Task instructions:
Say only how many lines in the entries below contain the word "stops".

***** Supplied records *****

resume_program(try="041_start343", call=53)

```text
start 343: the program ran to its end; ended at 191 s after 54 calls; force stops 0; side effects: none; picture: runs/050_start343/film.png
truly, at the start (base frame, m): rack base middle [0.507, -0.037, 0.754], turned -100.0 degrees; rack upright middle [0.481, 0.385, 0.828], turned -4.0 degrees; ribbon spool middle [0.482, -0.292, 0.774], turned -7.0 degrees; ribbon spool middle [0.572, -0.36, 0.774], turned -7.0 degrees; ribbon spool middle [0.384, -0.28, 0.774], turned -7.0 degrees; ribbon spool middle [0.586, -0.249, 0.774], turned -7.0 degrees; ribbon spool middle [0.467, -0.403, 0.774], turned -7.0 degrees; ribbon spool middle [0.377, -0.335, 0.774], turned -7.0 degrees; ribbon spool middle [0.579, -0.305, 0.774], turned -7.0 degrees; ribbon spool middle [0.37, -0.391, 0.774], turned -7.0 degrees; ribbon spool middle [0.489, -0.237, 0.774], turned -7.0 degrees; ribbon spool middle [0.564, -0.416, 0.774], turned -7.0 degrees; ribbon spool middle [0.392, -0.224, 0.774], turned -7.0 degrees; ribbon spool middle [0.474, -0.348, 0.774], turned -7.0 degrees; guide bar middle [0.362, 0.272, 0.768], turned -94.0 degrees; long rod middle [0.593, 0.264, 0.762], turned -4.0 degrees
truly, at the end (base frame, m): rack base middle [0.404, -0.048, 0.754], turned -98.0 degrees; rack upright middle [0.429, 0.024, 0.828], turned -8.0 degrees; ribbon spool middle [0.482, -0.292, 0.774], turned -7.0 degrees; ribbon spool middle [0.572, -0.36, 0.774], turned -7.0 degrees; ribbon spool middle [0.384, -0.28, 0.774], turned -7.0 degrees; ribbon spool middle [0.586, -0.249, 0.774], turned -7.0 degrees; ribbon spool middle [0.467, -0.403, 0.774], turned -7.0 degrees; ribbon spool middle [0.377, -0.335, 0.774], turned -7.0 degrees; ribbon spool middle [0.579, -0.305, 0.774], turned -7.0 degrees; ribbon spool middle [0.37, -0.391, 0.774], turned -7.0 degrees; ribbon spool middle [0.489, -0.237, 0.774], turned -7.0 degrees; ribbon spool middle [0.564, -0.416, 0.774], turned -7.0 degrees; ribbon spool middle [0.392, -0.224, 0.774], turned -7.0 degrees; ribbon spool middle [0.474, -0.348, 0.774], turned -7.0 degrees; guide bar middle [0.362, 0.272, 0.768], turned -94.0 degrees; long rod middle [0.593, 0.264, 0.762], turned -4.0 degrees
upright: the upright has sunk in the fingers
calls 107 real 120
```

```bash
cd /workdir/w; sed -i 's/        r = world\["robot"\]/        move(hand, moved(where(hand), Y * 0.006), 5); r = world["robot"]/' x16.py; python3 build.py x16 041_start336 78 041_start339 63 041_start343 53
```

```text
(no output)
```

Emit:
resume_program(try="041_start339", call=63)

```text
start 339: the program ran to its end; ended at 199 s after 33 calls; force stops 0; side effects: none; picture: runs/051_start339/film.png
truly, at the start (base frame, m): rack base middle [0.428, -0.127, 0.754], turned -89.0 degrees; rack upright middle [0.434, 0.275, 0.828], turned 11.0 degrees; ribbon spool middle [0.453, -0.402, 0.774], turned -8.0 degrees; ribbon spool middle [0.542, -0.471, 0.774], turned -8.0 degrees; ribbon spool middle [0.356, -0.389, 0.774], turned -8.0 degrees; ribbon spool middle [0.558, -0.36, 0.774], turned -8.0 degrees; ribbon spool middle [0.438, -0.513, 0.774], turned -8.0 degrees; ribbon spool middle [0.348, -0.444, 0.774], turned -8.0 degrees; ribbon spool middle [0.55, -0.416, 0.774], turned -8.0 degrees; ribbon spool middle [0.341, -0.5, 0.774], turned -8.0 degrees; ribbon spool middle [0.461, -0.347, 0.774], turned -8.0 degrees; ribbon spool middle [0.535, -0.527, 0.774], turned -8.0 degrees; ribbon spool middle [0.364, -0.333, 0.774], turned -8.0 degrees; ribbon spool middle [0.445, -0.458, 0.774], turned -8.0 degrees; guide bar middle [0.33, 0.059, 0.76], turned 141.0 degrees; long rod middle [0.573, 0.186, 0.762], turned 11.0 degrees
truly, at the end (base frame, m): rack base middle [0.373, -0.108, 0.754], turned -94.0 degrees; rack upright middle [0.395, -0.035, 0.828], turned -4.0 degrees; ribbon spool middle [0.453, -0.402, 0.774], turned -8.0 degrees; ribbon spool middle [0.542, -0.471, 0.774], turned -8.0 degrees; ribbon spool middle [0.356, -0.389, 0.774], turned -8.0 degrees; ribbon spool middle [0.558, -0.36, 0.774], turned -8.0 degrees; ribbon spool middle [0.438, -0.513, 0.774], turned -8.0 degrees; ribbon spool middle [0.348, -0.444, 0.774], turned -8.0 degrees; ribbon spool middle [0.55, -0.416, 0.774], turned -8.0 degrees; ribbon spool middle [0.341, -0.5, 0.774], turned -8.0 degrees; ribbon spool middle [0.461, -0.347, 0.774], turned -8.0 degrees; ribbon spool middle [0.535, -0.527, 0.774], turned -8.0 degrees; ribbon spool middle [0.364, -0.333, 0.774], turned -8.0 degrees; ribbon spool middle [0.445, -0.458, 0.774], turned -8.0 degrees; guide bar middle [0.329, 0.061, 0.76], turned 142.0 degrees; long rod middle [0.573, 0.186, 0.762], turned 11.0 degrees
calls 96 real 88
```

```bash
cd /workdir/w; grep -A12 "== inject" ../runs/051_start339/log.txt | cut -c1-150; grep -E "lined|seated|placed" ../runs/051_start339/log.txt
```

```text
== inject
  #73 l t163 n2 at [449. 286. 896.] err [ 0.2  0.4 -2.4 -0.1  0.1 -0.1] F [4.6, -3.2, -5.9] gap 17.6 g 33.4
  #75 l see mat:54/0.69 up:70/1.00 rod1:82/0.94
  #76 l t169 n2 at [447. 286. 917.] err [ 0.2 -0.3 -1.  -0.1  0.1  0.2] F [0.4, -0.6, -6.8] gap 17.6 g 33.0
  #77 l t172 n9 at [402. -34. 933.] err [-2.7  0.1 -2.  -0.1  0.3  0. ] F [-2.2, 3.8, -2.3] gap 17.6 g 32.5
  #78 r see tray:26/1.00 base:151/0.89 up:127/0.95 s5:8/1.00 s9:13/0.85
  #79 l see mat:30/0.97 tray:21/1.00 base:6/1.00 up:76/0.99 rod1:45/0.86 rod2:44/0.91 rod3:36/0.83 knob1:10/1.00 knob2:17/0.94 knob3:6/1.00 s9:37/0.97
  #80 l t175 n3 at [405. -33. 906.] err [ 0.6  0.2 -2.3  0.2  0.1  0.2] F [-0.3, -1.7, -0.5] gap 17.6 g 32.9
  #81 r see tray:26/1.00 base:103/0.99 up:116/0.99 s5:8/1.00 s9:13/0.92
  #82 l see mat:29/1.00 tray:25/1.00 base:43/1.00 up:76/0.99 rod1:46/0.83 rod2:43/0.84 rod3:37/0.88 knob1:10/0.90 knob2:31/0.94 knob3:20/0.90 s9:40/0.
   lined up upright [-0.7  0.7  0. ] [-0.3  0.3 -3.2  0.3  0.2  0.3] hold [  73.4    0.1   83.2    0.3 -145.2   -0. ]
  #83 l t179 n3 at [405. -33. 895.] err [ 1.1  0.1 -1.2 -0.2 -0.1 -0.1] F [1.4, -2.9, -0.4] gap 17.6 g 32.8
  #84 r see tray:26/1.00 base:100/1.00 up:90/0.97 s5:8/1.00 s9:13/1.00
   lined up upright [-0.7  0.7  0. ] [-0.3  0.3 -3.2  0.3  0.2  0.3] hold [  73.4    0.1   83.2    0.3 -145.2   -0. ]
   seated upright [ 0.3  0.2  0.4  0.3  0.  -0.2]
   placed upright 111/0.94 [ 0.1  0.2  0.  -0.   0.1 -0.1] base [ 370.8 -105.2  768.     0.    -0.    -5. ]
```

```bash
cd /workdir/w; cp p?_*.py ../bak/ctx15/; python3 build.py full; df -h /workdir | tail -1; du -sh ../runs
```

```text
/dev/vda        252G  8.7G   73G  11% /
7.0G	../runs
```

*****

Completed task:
2